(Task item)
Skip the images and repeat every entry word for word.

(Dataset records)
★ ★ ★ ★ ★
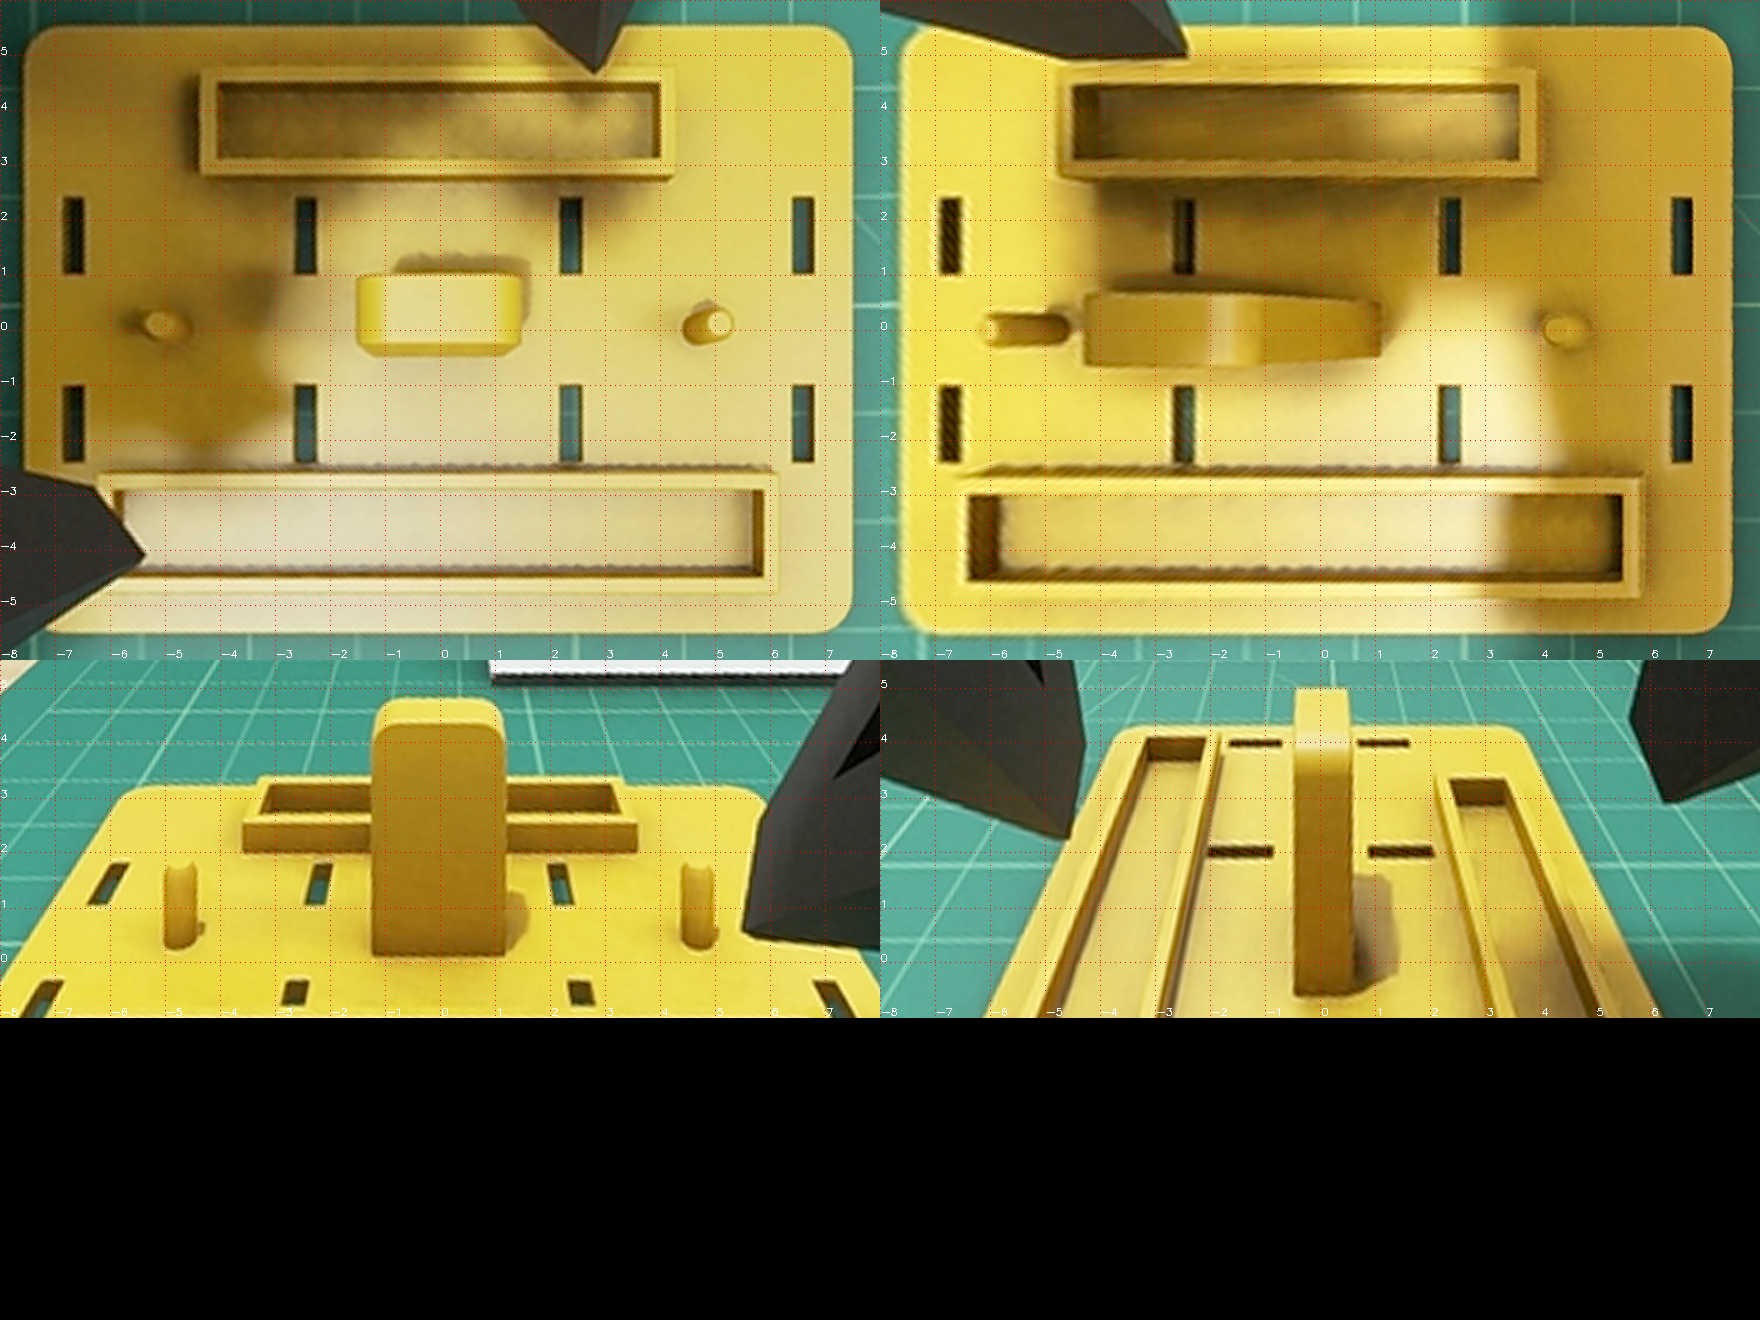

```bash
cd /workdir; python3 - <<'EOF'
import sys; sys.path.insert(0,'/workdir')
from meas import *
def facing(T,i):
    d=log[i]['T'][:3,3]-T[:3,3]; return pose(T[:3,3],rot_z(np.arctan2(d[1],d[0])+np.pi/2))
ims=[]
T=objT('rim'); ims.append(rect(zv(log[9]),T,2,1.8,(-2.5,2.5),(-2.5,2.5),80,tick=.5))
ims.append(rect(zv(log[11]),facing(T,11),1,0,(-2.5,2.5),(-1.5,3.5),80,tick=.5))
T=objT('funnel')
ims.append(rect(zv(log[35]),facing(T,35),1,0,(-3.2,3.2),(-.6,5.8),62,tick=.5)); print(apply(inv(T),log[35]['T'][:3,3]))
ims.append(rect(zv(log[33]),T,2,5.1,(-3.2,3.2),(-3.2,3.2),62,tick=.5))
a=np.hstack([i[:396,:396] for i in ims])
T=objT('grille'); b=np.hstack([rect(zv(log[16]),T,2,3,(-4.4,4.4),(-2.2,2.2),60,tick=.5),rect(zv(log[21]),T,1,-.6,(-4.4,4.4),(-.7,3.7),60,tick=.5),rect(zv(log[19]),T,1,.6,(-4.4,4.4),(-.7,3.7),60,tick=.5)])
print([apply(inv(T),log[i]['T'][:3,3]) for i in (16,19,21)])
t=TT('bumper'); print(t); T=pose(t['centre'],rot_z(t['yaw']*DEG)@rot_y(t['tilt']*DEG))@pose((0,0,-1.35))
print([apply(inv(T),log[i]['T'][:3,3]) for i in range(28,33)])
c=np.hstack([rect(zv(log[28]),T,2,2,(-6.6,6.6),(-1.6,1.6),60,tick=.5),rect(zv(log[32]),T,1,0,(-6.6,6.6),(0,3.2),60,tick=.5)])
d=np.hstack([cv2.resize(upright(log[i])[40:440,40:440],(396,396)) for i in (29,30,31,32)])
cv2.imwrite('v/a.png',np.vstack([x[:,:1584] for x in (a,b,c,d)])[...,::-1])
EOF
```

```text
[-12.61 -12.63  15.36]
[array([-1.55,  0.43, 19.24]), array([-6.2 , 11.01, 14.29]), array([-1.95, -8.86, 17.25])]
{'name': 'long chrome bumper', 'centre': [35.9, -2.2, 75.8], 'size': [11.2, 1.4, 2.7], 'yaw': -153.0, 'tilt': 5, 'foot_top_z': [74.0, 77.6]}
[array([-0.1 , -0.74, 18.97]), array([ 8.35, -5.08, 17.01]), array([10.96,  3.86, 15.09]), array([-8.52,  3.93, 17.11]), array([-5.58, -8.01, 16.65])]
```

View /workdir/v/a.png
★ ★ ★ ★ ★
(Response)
```bash
cd /workdir; python3 - <<'EOF'
import sys; sys.path.insert(0,'/workdir')
from meas import *
def facing(T,i):
    d=log[i]['T'][:3,3]-T[:3,3]; return pose(T[:3,3],rot_z(np.arctan2(d[1],d[0])+np.pi/2))
ims=[]
T=objT('rim'); ims.append(rect(zv(log[9]),T,2,1.8,(-2.5,2.5),(-2.5,2.5),80,tick=.5))
ims.append(rect(zv(log[11]),facing(T,11),1,0,(-2.5,2.5),(-1.5,3.5),80,tick=.5))
T=objT('funnel')
ims.append(rect(zv(log[35]),facing(T,35),1,0,(-3.2,3.2),(-.6,5.8),62,tick=.5)); print(apply(inv(T),log[35]['T'][:3,3]))
ims.append(rect(zv(log[33]),T,2,5.1,(-3.2,3.2),(-3.2,3.2),62,tick=.5))
a=np.hstack([i[:396,:396] for i in ims])
T=objT('grille'); b=np.hstack([rect(zv(log[16]),T,2,3,(-4.4,4.4),(-2.2,2.2),60,tick=.5),rect(zv(log[21]),T,1,-.6,(-4.4,4.4),(-.7,3.7),60,tick=.5),rect(zv(log[19]),T,1,.6,(-4.4,4.4),(-.7,3.7),60,tick=.5)])
print([apply(inv(T),log[i]['T'][:3,3]) for i in (16,19,21)])
t=TT('bumper'); print(t); T=pose(t['centre'],rot_z(t['yaw']*DEG)@rot_y(t['tilt']*DEG))@pose((0,0,-1.35))
print([apply(inv(T),log[i]['T'][:3,3]) for i in range(28,33)])
c=np.hstack([rect(zv(log[28]),T,2,2,(-6.6,6.6),(-1.6,1.6),60,tick=.5),rect(zv(log[32]),T,1,0,(-6.6,6.6),(0,3.2),60,tick=.5)])
d=np.hstack([cv2.resize(upright(log[i])[40:440,40:440],(396,396)) for i in (29,30,31,32)])
cv2.imwrite('v/a.png',np.vstack([x[:,:1584] for x in (a,b,c,d)])[...,::-1])
EOF
```

```text
[-12.61 -12.63  15.36]
[array([-1.55,  0.43, 19.24]), array([-6.2 , 11.01, 14.29]), array([-1.95, -8.86, 17.25])]
{'name': 'long chrome bumper', 'centre': [35.9, -2.2, 75.8], 'size': [11.2, 1.4, 2.7], 'yaw': -153.0, 'tilt': 5, 'foot_top_z': [74.0, 77.6]}
[array([-0.1 , -0.74, 18.97]), array([ 8.35, -5.08, 17.01]), array([10.96,  3.86, 15.09]), array([-8.52,  3.93, 17.11]), array([-5.58, -8.01, 16.65])]
```

View /workdir/v/a.png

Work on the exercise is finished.